WILSON - Stewart Murray - 29/04/2011
Review of section 107 order
Under section 107(6) of the Parole Act 2002
Stewart Murray WILSON
29 April 2011
Members of the Board:
Mr A Ritchie (Panel Convenor)
Mr J Thomson
Ms S Pakura
(name withheld)for Applicant
(name withheld)for Respondent
DECISION OF THE BOARD
Stewart Murray Wilson is serving a sentence of 21 years for offending against women and girls extending over a 25-year period.
On 16 December 2008 the Board made an order under section 107 of the Parole Act. It did so because it was satisfied (in terms of section 107(3)) that Mr Wilson was likely to commit a specified offence if released before his applicable release date of 1 September 2012.
In terms of section 107(7), the Board must revoke an order if it is no longer satisfied that the test in section 107(3) is met. If it revokes an order, the Board must determine the release conditions that will apply to the offender on release.

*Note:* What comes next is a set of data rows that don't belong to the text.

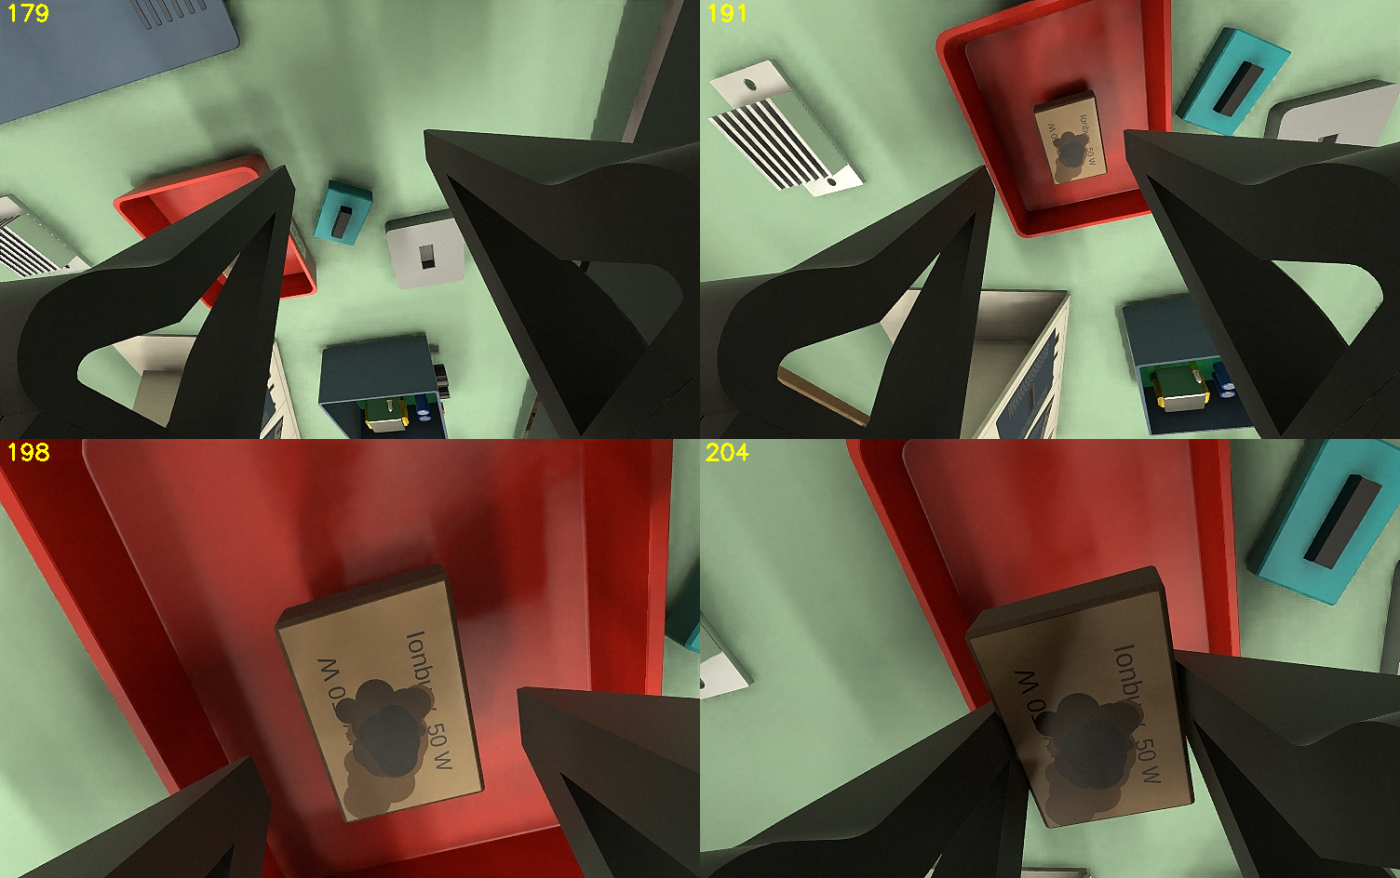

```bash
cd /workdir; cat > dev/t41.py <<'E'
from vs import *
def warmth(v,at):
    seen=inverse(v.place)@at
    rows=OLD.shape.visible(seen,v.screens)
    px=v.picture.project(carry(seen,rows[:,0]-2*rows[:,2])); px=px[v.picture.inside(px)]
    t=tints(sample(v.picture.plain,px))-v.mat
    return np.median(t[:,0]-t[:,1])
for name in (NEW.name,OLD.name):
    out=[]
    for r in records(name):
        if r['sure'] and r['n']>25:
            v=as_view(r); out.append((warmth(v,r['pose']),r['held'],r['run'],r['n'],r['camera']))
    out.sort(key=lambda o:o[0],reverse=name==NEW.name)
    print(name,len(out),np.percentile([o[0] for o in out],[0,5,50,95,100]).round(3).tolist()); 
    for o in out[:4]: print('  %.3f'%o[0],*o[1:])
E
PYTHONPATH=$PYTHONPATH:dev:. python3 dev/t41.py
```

In our consideration of this review, we have taken account of the two-fold test in Secretary of Justice v M (1990) 6 CRNZ 57 which requires the applicant to satisfy us that there is a real or substantial risk of reoffending of the specified kind within the specified period if an order is not made, and that such risk is significantly greater than the risk of recidivism ordinarily attaching to such offending.
We have looked first at the parole assessment report. We are told that it is apparent that Mr Wilson continues to see himself as somehow special and expects his needs and wants to be dealt with immediately, regardless of other considerations or the consideration of others. The report noted as a matter of concern a file note which referred to an instance that he, on being checked by the female night watch staff, (details withheld under section 9(2)(a) of the Official Information Act 1982)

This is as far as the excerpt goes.